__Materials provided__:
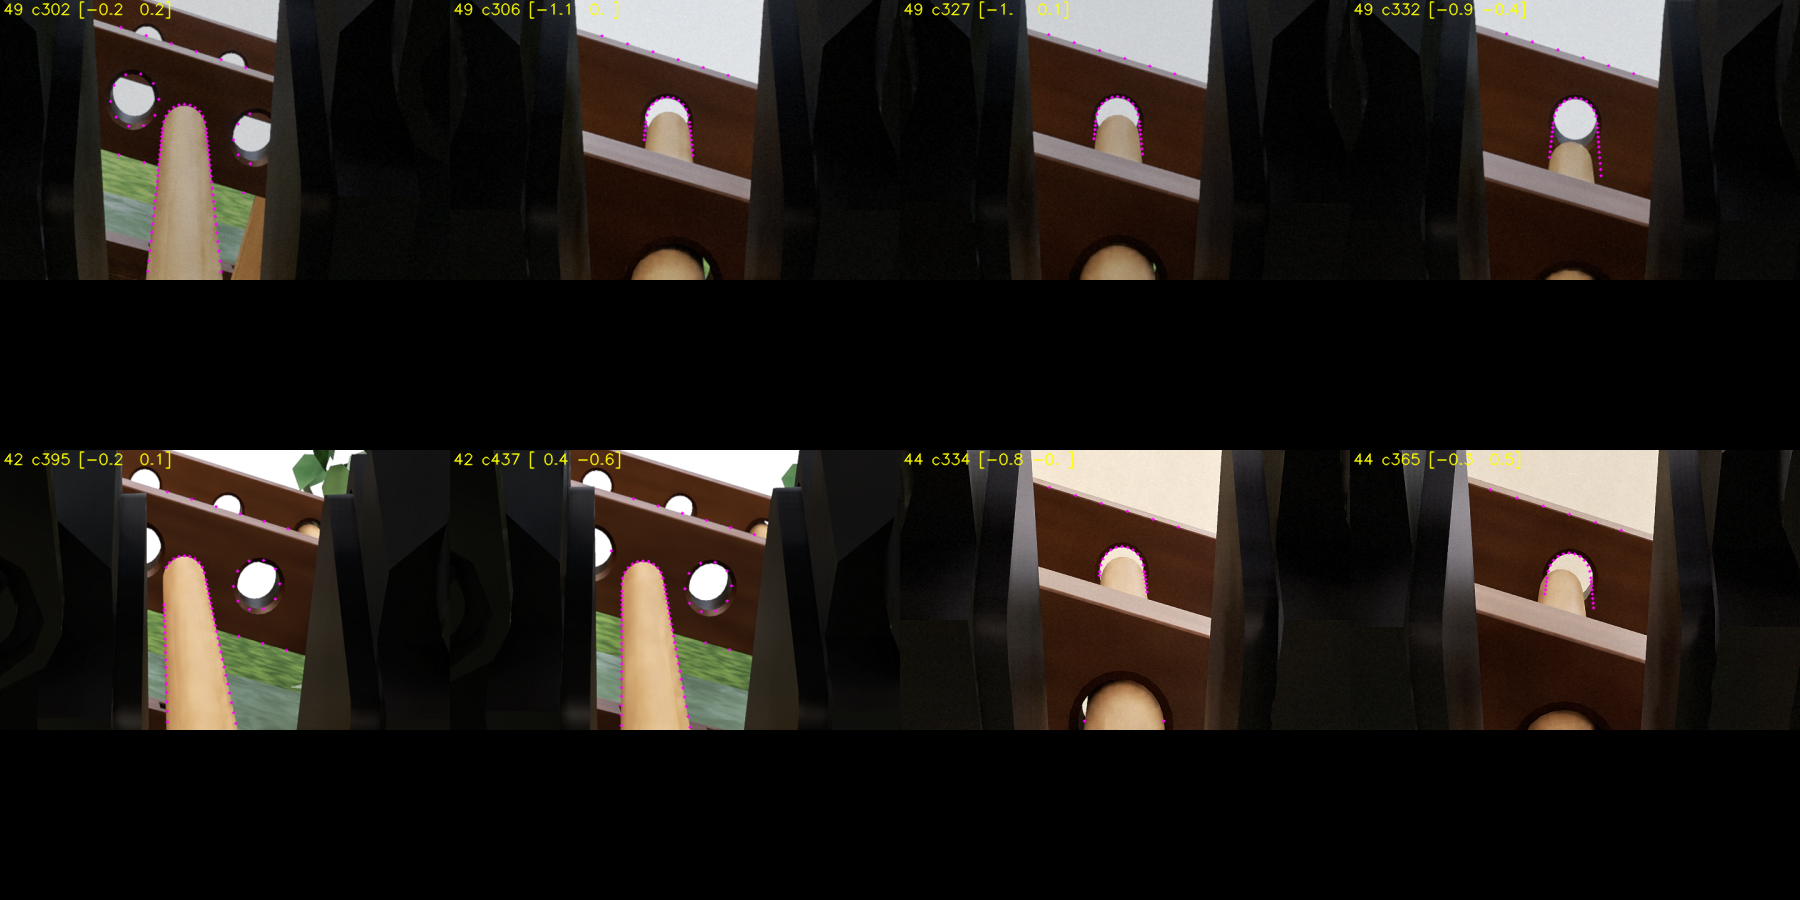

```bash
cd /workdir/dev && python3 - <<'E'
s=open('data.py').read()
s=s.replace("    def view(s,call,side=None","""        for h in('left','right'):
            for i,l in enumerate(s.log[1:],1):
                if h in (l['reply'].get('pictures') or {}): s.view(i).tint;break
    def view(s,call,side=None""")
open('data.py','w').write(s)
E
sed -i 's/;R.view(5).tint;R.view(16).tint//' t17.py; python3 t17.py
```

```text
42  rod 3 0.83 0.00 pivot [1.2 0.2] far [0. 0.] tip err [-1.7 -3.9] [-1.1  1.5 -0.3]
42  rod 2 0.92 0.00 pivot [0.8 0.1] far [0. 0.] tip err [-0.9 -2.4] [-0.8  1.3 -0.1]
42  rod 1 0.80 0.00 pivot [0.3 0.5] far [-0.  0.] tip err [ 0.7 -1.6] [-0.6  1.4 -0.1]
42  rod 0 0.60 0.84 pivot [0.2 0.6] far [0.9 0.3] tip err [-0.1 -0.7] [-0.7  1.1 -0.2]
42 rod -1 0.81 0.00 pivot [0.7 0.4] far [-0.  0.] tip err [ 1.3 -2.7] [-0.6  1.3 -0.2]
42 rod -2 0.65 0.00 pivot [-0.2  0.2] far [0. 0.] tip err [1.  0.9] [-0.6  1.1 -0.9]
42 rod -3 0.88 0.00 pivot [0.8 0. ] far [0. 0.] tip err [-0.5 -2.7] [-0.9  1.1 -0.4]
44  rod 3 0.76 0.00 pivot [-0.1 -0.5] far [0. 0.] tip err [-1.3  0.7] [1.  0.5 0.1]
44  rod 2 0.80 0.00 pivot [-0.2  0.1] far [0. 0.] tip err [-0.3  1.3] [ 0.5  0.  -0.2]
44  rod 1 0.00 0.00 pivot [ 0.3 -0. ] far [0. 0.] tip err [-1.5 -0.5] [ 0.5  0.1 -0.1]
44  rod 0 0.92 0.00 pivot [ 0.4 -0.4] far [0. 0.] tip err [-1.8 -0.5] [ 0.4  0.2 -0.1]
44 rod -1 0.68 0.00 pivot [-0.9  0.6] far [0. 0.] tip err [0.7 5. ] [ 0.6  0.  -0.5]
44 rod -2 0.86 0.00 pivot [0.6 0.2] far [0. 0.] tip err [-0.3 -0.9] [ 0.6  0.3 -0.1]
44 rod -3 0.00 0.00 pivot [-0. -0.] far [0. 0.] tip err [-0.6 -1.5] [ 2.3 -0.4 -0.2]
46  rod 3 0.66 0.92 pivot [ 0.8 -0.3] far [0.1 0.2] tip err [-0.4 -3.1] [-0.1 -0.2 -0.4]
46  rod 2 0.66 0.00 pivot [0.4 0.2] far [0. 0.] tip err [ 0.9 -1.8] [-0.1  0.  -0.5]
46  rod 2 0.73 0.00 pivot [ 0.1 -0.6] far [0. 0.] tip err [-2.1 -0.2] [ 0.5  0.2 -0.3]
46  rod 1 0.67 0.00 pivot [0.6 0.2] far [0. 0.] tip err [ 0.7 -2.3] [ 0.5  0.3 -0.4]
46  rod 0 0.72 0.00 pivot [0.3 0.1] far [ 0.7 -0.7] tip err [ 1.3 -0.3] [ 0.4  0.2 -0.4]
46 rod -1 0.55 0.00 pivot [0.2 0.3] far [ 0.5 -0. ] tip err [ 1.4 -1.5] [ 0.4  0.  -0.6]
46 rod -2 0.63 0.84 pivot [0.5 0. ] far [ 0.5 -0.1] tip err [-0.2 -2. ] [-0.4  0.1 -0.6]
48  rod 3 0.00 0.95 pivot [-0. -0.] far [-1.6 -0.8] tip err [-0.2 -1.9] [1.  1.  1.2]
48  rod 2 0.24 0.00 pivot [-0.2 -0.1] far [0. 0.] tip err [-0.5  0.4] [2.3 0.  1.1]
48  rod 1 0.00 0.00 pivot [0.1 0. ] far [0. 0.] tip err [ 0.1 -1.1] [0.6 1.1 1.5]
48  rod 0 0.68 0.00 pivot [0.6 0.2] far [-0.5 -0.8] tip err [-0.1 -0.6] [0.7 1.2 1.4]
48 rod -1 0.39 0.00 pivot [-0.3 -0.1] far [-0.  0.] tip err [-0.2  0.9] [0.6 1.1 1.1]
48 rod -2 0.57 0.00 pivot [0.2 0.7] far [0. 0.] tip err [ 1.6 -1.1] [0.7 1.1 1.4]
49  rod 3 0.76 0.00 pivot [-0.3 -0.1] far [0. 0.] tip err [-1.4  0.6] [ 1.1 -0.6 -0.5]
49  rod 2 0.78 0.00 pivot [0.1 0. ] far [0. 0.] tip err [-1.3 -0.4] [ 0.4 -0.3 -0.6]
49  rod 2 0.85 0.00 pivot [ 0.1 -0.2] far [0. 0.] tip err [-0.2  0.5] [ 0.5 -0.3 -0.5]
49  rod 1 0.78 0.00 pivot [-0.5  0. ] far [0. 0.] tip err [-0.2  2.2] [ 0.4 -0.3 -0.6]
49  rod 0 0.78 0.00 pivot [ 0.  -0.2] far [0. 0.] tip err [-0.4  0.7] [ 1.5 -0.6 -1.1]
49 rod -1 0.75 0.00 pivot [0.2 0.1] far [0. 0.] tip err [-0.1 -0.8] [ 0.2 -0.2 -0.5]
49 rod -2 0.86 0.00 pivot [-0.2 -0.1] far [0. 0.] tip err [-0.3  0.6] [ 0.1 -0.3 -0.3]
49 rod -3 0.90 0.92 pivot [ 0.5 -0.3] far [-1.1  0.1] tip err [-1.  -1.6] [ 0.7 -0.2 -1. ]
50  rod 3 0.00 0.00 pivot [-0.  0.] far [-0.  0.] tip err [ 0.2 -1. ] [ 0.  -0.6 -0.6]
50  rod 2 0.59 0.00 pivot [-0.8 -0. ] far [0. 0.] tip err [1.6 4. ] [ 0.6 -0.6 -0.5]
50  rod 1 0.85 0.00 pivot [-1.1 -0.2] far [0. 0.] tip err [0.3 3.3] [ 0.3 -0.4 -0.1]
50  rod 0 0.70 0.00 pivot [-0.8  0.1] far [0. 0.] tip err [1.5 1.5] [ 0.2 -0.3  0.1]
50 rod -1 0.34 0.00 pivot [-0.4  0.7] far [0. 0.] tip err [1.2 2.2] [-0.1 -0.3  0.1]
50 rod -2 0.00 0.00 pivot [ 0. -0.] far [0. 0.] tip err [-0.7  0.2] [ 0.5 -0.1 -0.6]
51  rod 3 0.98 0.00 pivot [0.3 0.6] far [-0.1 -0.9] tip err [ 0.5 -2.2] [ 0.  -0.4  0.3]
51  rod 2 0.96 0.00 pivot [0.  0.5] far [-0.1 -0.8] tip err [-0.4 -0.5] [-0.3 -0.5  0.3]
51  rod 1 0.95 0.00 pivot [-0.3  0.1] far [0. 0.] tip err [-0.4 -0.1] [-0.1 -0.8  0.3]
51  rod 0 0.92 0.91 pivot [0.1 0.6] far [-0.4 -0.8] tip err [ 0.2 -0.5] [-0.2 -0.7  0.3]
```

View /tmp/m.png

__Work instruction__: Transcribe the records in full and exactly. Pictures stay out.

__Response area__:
```bash
cd /workdir/dev && python3 - <<'E'
s=open('data.py').read()
s=s.replace("    def view(s,call,side=None","""        for h in('left','right'):
            for i,l in enumerate(s.log[1:],1):
                if h in (l['reply'].get('pictures') or {}): s.view(i).tint;break
    def view(s,call,side=None""")
open('data.py','w').write(s)
E
sed -i 's/;R.view(5).tint;R.view(16).tint//' t17.py; python3 t17.py
```

```text
42  rod 3 0.83 0.00 pivot [1.2 0.2] far [0. 0.] tip err [-1.7 -3.9] [-1.1  1.5 -0.3]
42  rod 2 0.92 0.00 pivot [0.8 0.1] far [0. 0.] tip err [-0.9 -2.4] [-0.8  1.3 -0.1]
42  rod 1 0.80 0.00 pivot [0.3 0.5] far [-0.  0.] tip err [ 0.7 -1.6] [-0.6  1.4 -0.1]
42  rod 0 0.60 0.84 pivot [0.2 0.6] far [0.9 0.3] tip err [-0.1 -0.7] [-0.7  1.1 -0.2]
42 rod -1 0.81 0.00 pivot [0.7 0.4] far [-0.  0.] tip err [ 1.3 -2.7] [-0.6  1.3 -0.2]
42 rod -2 0.65 0.00 pivot [-0.2  0.2] far [0. 0.] tip err [1.  0.9] [-0.6  1.1 -0.9]
42 rod -3 0.88 0.00 pivot [0.8 0. ] far [0. 0.] tip err [-0.5 -2.7] [-0.9  1.1 -0.4]
44  rod 3 0.76 0.00 pivot [-0.1 -0.5] far [0. 0.] tip err [-1.3  0.7] [1.  0.5 0.1]
44  rod 2 0.80 0.00 pivot [-0.2  0.1] far [0. 0.] tip err [-0.3  1.3] [ 0.5  0.  -0.2]
44  rod 1 0.00 0.00 pivot [ 0.3 -0. ] far [0. 0.] tip err [-1.5 -0.5] [ 0.5  0.1 -0.1]
44  rod 0 0.92 0.00 pivot [ 0.4 -0.4] far [0. 0.] tip err [-1.8 -0.5] [ 0.4  0.2 -0.1]
44 rod -1 0.68 0.00 pivot [-0.9  0.6] far [0. 0.] tip err [0.7 5. ] [ 0.6  0.  -0.5]
44 rod -2 0.86 0.00 pivot [0.6 0.2] far [0. 0.] tip err [-0.3 -0.9] [ 0.6  0.3 -0.1]
44 rod -3 0.00 0.00 pivot [-0. -0.] far [0. 0.] tip err [-0.6 -1.5] [ 2.3 -0.4 -0.2]
46  rod 3 0.66 0.92 pivot [ 0.8 -0.3] far [0.1 0.2] tip err [-0.4 -3.1] [-0.1 -0.2 -0.4]
46  rod 2 0.66 0.00 pivot [0.4 0.2] far [0. 0.] tip err [ 0.9 -1.8] [-0.1  0.  -0.5]
46  rod 2 0.73 0.00 pivot [ 0.1 -0.6] far [0. 0.] tip err [-2.1 -0.2] [ 0.5  0.2 -0.3]
46  rod 1 0.67 0.00 pivot [0.6 0.2] far [0. 0.] tip err [ 0.7 -2.3] [ 0.5  0.3 -0.4]
46  rod 0 0.72 0.00 pivot [0.3 0.1] far [ 0.7 -0.7] tip err [ 1.3 -0.3] [ 0.4  0.2 -0.4]
46 rod -1 0.55 0.00 pivot [0.2 0.3] far [ 0.5 -0. ] tip err [ 1.4 -1.5] [ 0.4  0.  -0.6]
46 rod -2 0.63 0.84 pivot [0.5 0. ] far [ 0.5 -0.1] tip err [-0.2 -2. ] [-0.4  0.1 -0.6]
48  rod 3 0.00 0.95 pivot [-0. -0.] far [-1.6 -0.8] tip err [-0.2 -1.9] [1.  1.  1.2]
48  rod 2 0.24 0.00 pivot [-0.2 -0.1] far [0. 0.] tip err [-0.5  0.4] [2.3 0.  1.1]
48  rod 1 0.00 0.00 pivot [0.1 0. ] far [0. 0.] tip err [ 0.1 -1.1] [0.6 1.1 1.5]
48  rod 0 0.68 0.00 pivot [0.6 0.2] far [-0.5 -0.8] tip err [-0.1 -0.6] [0.7 1.2 1.4]
48 rod -1 0.39 0.00 pivot [-0.3 -0.1] far [-0.  0.] tip err [-0.2  0.9] [0.6 1.1 1.1]
48 rod -2 0.57 0.00 pivot [0.2 0.7] far [0. 0.] tip err [ 1.6 -1.1] [0.7 1.1 1.4]
49  rod 3 0.76 0.00 pivot [-0.3 -0.1] far [0. 0.] tip err [-1.4  0.6] [ 1.1 -0.6 -0.5]
49  rod 2 0.78 0.00 pivot [0.1 0. ] far [0. 0.] tip err [-1.3 -0.4] [ 0.4 -0.3 -0.6]
49  rod 2 0.85 0.00 pivot [ 0.1 -0.2] far [0. 0.] tip err [-0.2  0.5] [ 0.5 -0.3 -0.5]
49  rod 1 0.78 0.00 pivot [-0.5  0. ] far [0. 0.] tip err [-0.2  2.2] [ 0.4 -0.3 -0.6]
49  rod 0 0.78 0.00 pivot [ 0.  -0.2] far [0. 0.] tip err [-0.4  0.7] [ 1.5 -0.6 -1.1]
49 rod -1 0.75 0.00 pivot [0.2 0.1] far [0. 0.] tip err [-0.1 -0.8] [ 0.2 -0.2 -0.5]
49 rod -2 0.86 0.00 pivot [-0.2 -0.1] far [0. 0.] tip err [-0.3  0.6] [ 0.1 -0.3 -0.3]
49 rod -3 0.90 0.92 pivot [ 0.5 -0.3] far [-1.1  0.1] tip err [-1.  -1.6] [ 0.7 -0.2 -1. ]
50  rod 3 0.00 0.00 pivot [-0.  0.] far [-0.  0.] tip err [ 0.2 -1. ] [ 0.  -0.6 -0.6]
50  rod 2 0.59 0.00 pivot [-0.8 -0. ] far [0. 0.] tip err [1.6 4. ] [ 0.6 -0.6 -0.5]
50  rod 1 0.85 0.00 pivot [-1.1 -0.2] far [0. 0.] tip err [0.3 3.3] [ 0.3 -0.4 -0.1]
50  rod 0 0.70 0.00 pivot [-0.8  0.1] far [0. 0.] tip err [1.5 1.5] [ 0.2 -0.3  0.1]
50 rod -1 0.34 0.00 pivot [-0.4  0.7] far [0. 0.] tip err [1.2 2.2] [-0.1 -0.3  0.1]
50 rod -2 0.00 0.00 pivot [ 0. -0.] far [0. 0.] tip err [-0.7  0.2] [ 0.5 -0.1 -0.6]
51  rod 3 0.98 0.00 pivot [0.3 0.6] far [-0.1 -0.9] tip err [ 0.5 -2.2] [ 0.  -0.4  0.3]
51  rod 2 0.96 0.00 pivot [0.  0.5] far [-0.1 -0.8] tip err [-0.4 -0.5] [-0.3 -0.5  0.3]
51  rod 1 0.95 0.00 pivot [-0.3  0.1] far [0. 0.] tip err [-0.4 -0.1] [-0.1 -0.8  0.3]
51  rod 0 0.92 0.91 pivot [0.1 0.6] far [-0.4 -0.8] tip err [ 0.2 -0.5] [-0.2 -0.7  0.3]
```

View /tmp/m.png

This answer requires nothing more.